Calculating Time to Discharge Capacitor to 3V

[Rupturez]

Homework Statement

Determine how long it takes the capacitor to discharge to a value of 3v
C=1.5E-6F
R=1E3ohms
Vi=25v
Vf=3v

Homework Equations

T=RC
v=Vi*e^(t/T)

The Attempt at a Solution

T=1000*1.5E-6
T=1.5E-3s

Vf(3v) is 12% of the initial 25v

Im having trouble solving for time with this equation v=Vi*e^(t/T)

many thanks in advance

 

[Rupturez]

Should I be solving for t or using a normalised universal timeconstant(RC) curve to estimate time?

 

[jambaugh]

Homework Statement

Determine how long it takes the capacitor to discharge to a value of 3v
C=1.5E-6F
R=1E3ohms
Vi=25v
Vf=3v

Homework Equations

T=RC
v=Vi*e^(t/T)

The Attempt at a Solution

T=1000*1.5E-6
T=1.5E-3s

Vf(3v) is 12% of the initial 25v

Im having trouble solving for time with this equation v=Vi*e^(t/T)

many thanks in advance

Firstly $V = V_i e^{-t/T}$ there's a negative sign reflecting the decay of the voltage... it doesn't grow!
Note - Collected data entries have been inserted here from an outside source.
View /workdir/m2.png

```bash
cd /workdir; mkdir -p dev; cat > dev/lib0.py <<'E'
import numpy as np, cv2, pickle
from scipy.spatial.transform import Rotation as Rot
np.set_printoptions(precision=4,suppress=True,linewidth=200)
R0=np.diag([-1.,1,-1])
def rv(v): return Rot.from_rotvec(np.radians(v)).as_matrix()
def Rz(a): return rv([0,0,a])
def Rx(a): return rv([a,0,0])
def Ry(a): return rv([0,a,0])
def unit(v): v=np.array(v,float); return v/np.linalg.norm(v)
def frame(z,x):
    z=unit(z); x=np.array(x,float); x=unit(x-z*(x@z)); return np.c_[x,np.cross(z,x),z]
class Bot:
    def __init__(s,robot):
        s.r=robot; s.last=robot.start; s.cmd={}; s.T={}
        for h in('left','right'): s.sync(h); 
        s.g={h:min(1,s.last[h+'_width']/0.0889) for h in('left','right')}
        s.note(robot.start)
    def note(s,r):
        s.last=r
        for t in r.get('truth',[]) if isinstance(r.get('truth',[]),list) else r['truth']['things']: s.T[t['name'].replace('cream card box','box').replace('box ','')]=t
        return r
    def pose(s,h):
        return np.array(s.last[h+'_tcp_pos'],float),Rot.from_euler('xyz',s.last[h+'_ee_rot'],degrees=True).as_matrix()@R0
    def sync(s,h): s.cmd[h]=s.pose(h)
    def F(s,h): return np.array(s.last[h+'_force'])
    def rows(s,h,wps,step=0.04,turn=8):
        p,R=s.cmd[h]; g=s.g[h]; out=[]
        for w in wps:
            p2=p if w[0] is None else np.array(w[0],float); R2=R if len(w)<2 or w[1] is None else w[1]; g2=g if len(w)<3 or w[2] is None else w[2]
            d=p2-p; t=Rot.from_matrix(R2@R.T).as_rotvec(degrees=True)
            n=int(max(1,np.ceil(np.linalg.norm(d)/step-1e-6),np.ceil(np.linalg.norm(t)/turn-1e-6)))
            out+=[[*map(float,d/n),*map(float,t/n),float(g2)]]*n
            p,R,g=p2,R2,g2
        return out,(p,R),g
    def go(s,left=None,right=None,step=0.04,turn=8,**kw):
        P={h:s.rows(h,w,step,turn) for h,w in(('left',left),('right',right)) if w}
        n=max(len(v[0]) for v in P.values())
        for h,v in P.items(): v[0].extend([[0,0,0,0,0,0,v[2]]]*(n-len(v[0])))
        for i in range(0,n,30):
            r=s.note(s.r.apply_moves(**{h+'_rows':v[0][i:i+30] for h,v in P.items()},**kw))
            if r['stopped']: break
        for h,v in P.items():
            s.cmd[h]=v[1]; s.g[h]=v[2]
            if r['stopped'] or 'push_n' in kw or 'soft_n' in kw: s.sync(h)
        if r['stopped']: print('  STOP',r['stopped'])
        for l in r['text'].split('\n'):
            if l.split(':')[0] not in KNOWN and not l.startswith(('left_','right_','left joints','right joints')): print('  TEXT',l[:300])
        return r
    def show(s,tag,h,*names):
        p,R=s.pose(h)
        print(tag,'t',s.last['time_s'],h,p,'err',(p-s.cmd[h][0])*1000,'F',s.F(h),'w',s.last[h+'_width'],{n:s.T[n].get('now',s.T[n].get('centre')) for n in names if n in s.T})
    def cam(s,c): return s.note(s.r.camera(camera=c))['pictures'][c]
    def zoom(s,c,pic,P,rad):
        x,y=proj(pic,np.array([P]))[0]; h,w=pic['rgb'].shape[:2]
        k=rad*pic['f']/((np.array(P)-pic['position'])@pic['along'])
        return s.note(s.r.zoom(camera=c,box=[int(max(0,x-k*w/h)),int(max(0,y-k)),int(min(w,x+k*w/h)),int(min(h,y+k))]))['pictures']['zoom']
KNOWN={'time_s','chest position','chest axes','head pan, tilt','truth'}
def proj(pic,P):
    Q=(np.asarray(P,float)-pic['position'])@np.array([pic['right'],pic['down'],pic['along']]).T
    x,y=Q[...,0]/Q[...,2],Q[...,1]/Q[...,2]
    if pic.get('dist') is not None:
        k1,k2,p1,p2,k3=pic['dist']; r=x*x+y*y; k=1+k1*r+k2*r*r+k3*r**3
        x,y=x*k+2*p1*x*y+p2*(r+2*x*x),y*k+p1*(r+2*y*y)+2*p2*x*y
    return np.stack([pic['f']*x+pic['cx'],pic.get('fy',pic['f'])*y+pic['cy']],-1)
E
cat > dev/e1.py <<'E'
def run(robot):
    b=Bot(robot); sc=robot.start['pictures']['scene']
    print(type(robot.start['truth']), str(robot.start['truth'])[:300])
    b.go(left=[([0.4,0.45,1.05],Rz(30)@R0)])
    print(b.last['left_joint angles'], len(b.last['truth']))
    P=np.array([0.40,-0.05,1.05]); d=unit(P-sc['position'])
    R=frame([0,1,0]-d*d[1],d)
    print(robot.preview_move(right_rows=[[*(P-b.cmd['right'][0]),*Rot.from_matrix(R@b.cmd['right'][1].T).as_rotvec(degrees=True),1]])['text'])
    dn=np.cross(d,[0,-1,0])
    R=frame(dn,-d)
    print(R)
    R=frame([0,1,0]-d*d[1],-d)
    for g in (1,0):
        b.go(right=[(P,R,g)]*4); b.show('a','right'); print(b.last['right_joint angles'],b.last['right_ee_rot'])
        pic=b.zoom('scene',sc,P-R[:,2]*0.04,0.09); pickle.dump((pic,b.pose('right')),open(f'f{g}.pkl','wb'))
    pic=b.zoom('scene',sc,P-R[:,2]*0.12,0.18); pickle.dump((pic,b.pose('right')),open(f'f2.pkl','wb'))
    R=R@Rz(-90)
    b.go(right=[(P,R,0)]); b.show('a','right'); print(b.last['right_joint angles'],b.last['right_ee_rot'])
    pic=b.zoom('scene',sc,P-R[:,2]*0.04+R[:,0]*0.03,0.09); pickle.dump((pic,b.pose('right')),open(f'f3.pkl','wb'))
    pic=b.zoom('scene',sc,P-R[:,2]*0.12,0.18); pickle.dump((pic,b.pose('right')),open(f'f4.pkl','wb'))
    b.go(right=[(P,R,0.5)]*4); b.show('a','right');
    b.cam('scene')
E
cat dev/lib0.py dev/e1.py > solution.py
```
Secondly solving this for t is basic algebra, apply inverse operations until you isolate t.
$A = B e^{t/C}$
$A/B = e^{t/C}$
$\ln(A/B) = t/C$
$C\ln(A/B) = t$

 

[Rupturez]

Thanking you jambaugh

 

[rwisz]

I would approach this problem by using the equation T=RC, where T is the time constant, R is the resistance, and C is the capacitance. In this case, T=1000*1.5E-6=1.5E-3s. This means that it will take approximately 1.5 milliseconds for the capacitor to discharge to 1/e (approximately 37%) of its initial voltage.

To calculate the time it takes for the capacitor to discharge to 3V, we can use the equation v=Vi*e^(t/T), where v is the voltage at any given time, Vi is the initial voltage, and t is the time. In this case, we know that v=3V, Vi=25V, and T=1.5E-3s. We can rearrange the equation to solve for t, giving us t=T*ln(v/Vi)=1.5E-3*ln(3/25)≈0.00047 seconds.

It's important to note that this is an ideal calculation and may not perfectly match the actual time it takes for the capacitor to discharge in real-world conditions. Factors such as internal resistance, leakage, and fluctuations in the power source can affect the actual discharge time.